Pusat Inovasi dan Kajian Akademik (PIKA) Universitas Gadjah Mada (UGM) merilis hasil survei terkait kondisi Kegiatan Belajar Mengajar (KBM) selama pandemi Covid-19. Survei tersebut bertujuan mengetahui proses dan hambatan dalam pelaksanaan KBM daring dari perpektif mahasiswa.
Berdasarkan hasil survei, mayoritas responden, sebanyak 54.2 persen ternyata menginginkan KBM yang dilakukan secara Blended, yakni campur antara daring dan luring. KBM secara blended ternyata dirasa paling nyaman untuk mendukung pencapaian kompetensi dan keterampilan dibandingkan dua opsi lainnya, yakni daring saja atau luring saja.
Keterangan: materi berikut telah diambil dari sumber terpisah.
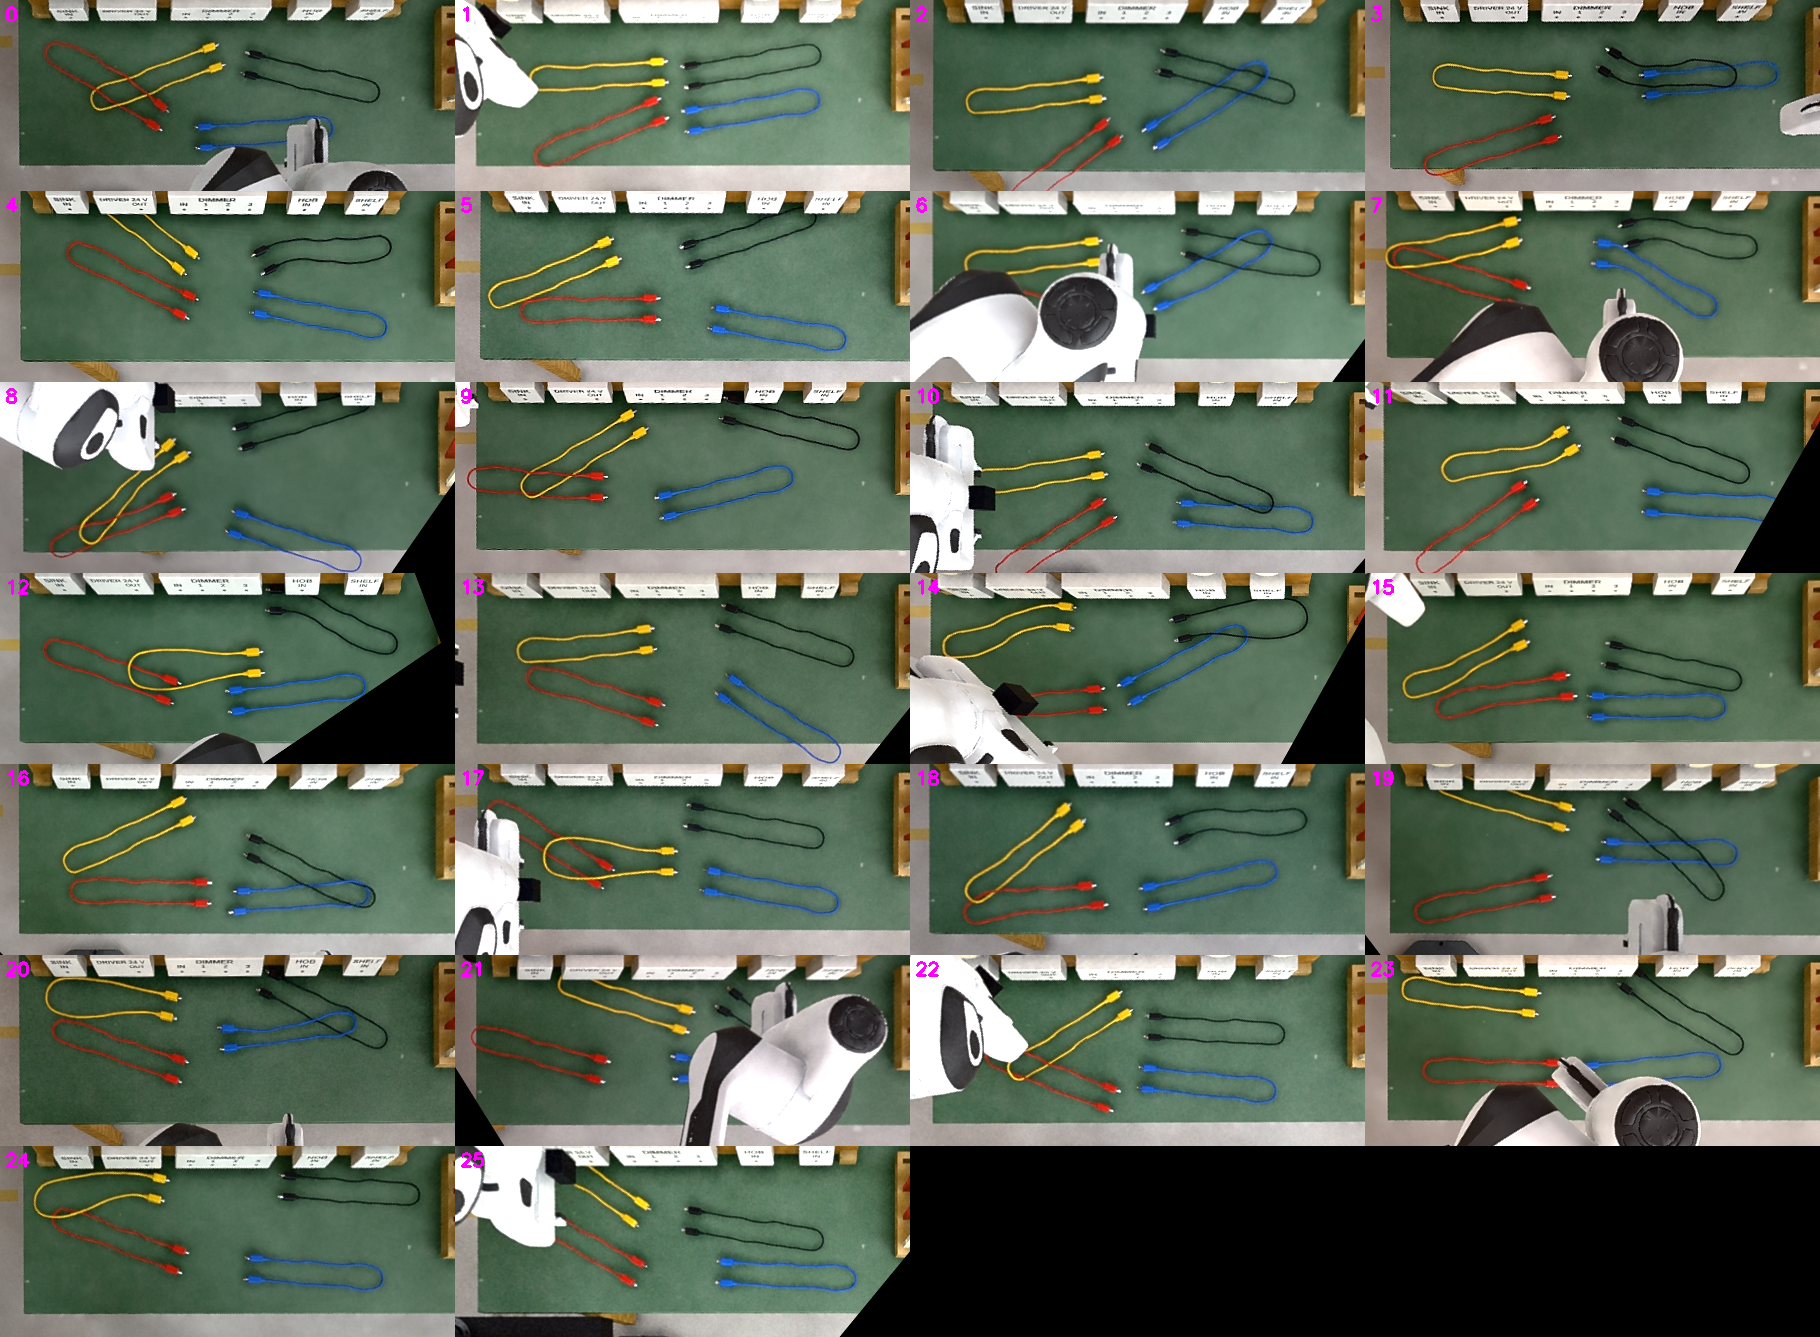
Di sisa responden lainnya, pilihan KBM yang dilakukan secara daring ternyata juga lebih dominan dibandingkan KBM luring. Responden yang memilih KBM secara daring mencapai sebanyak 34.2 persen, sedangkan yang memilih KMB secara luring hanya 11.6 persen saja.
Survei PIKA ini tersebar kepada 10.800 mahasiswa di semua fakultas dan sekolah vokasi di UGM. Responden paling banyak berasal dari Fakultas Teknik dan Vokasi dengan masing-masing jumlahnya 1.535 (14 persen) dan 1.248 (11 persen). Dari keseluruhan responden, diketahui 66 persen-nya berasal dari Program Sarjana, 19 persen dari Program Magister, 12 persen dari Program Sarjana Terapan, serta 3 persen lainnya dari Program Doktor, Profesi dan Spesialis. Survei dilaksanakan dari tanggal 19 Maret – 12 April 2021.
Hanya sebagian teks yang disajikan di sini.